10. You are still responsible for yourself when you’re asleep. It’s not okay to wake someone up unless you need them to move aside so you could use the toilet. Also not permitted: loud snoring, falling over the armrest and nestling your head on other passengers.
11. Don’t “half” stand up when someone needs to get out of the row. Stand up like a decent person and step out into the aisle.
12. Walking down the aisle: Don’t grab the back of every seat when you walk down the aisle, and if you're carrying a bag, take it off and carry it by your side to avoid smacking it into someone.
13. Control your liquor: You can drink at any point of the flight with freedom, but remain decent to fellow flyers.

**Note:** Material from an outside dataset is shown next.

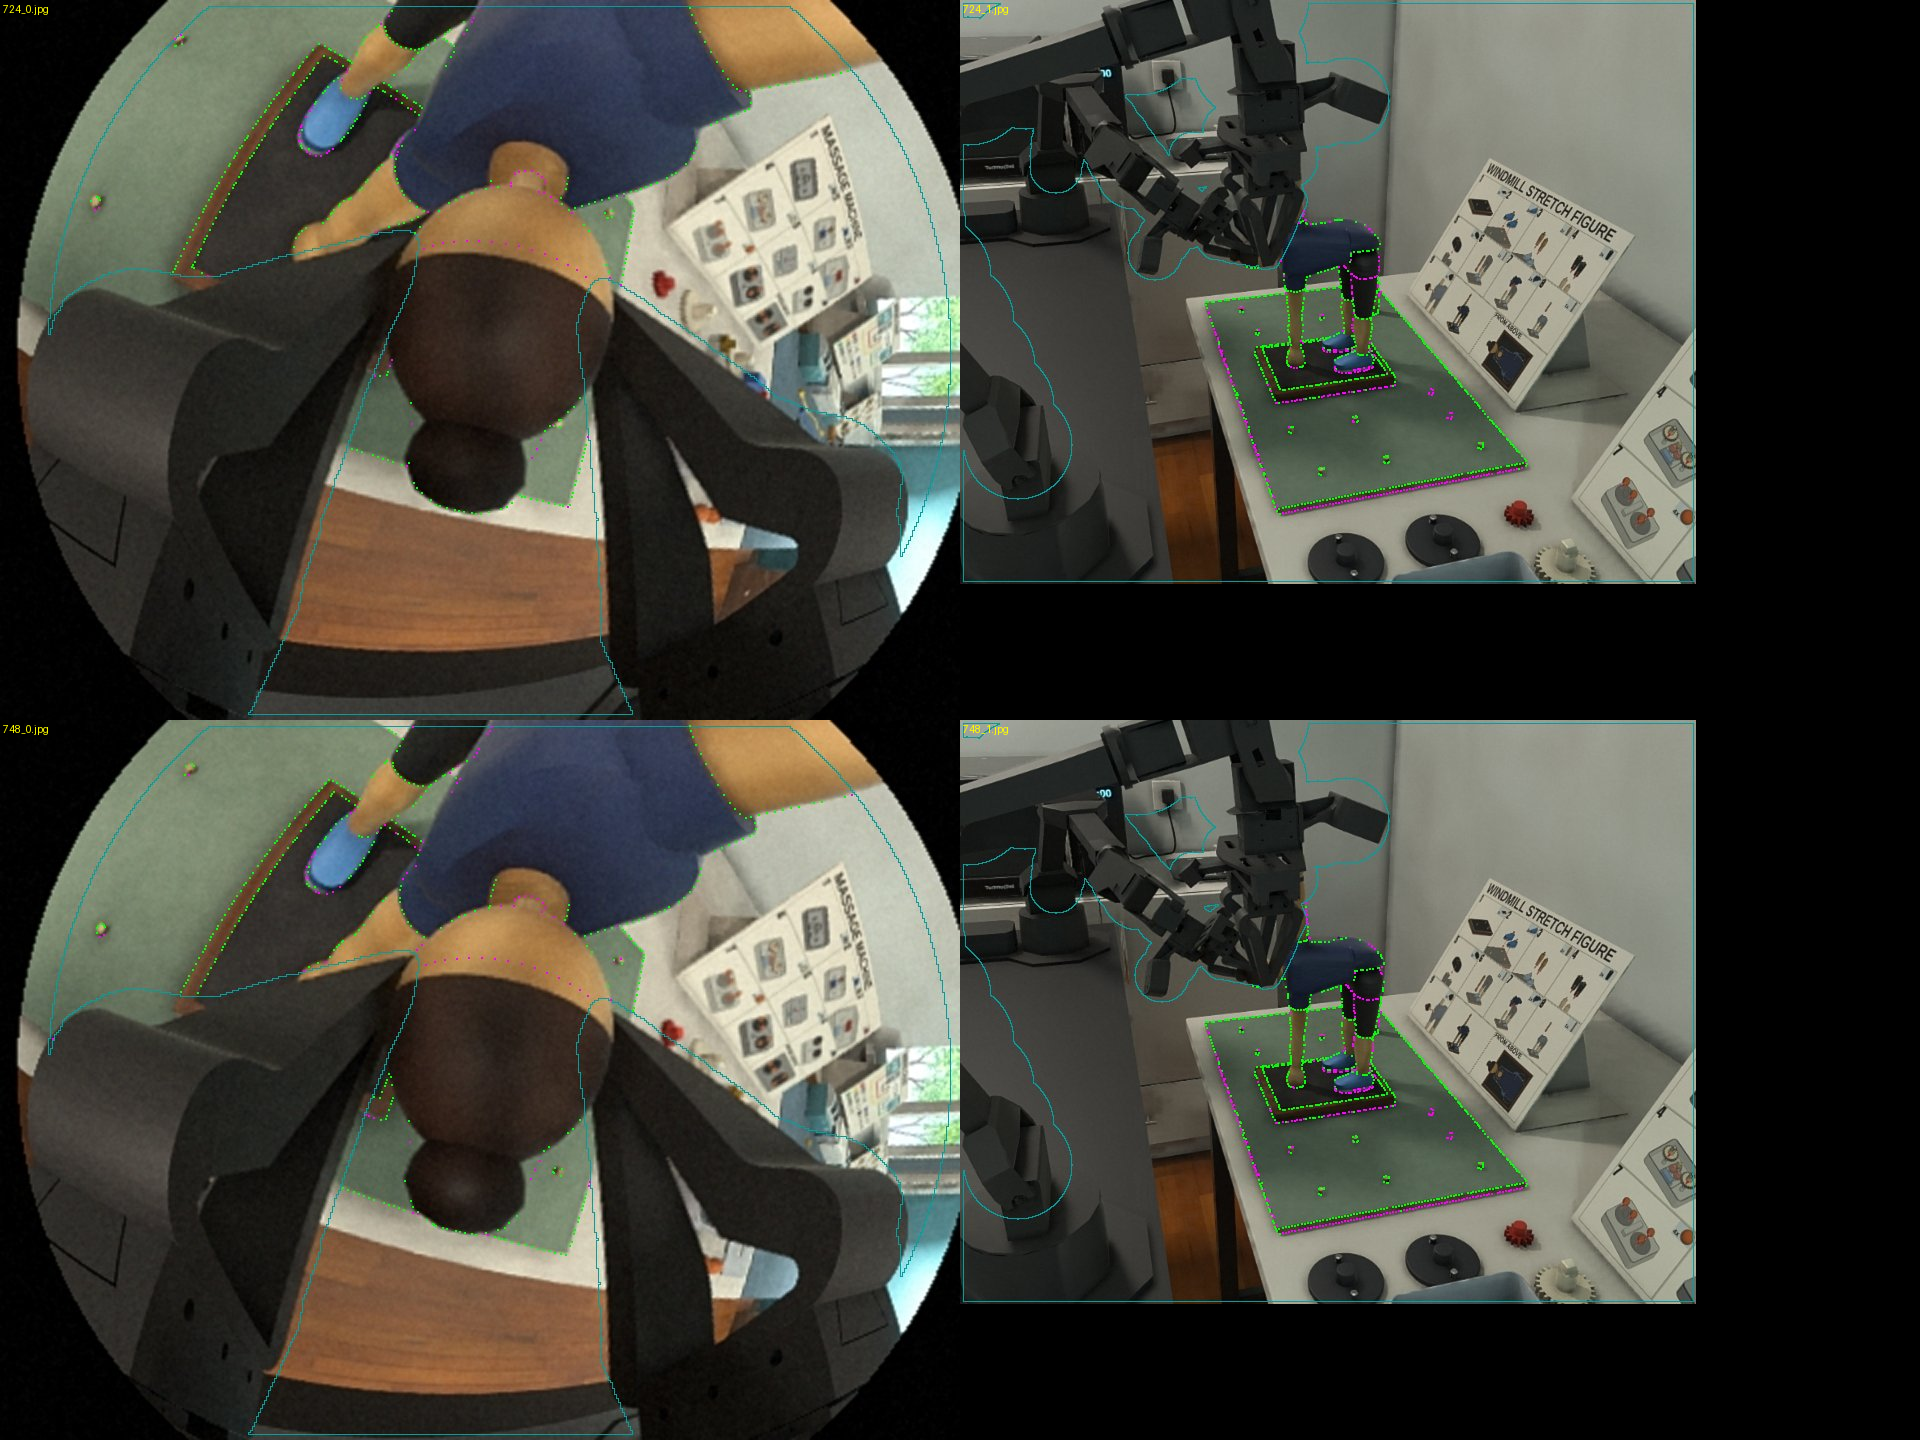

14. Don’t stick your bare feet out in the aisle. If you must remove your shoes, keep them out of sight. And don’t fall asleep with your feet stretched out in the aisle - it’s your responsibility to remain aware enough to retract them when someone passes by.
15. Double the airsickness bag. Because despite the fact that these things are designed for one purpose only, they will fail you in the crucial moment.
16. Do not rush to the front and cut people when you’re getting off the plane. Sole exception: asking politely if you can go ahead because you have a connecting flight.
17. Don’t aggressively crowd the belt in baggage claim. Leave space between you and the belt so other passengers can grab their bags if they see it.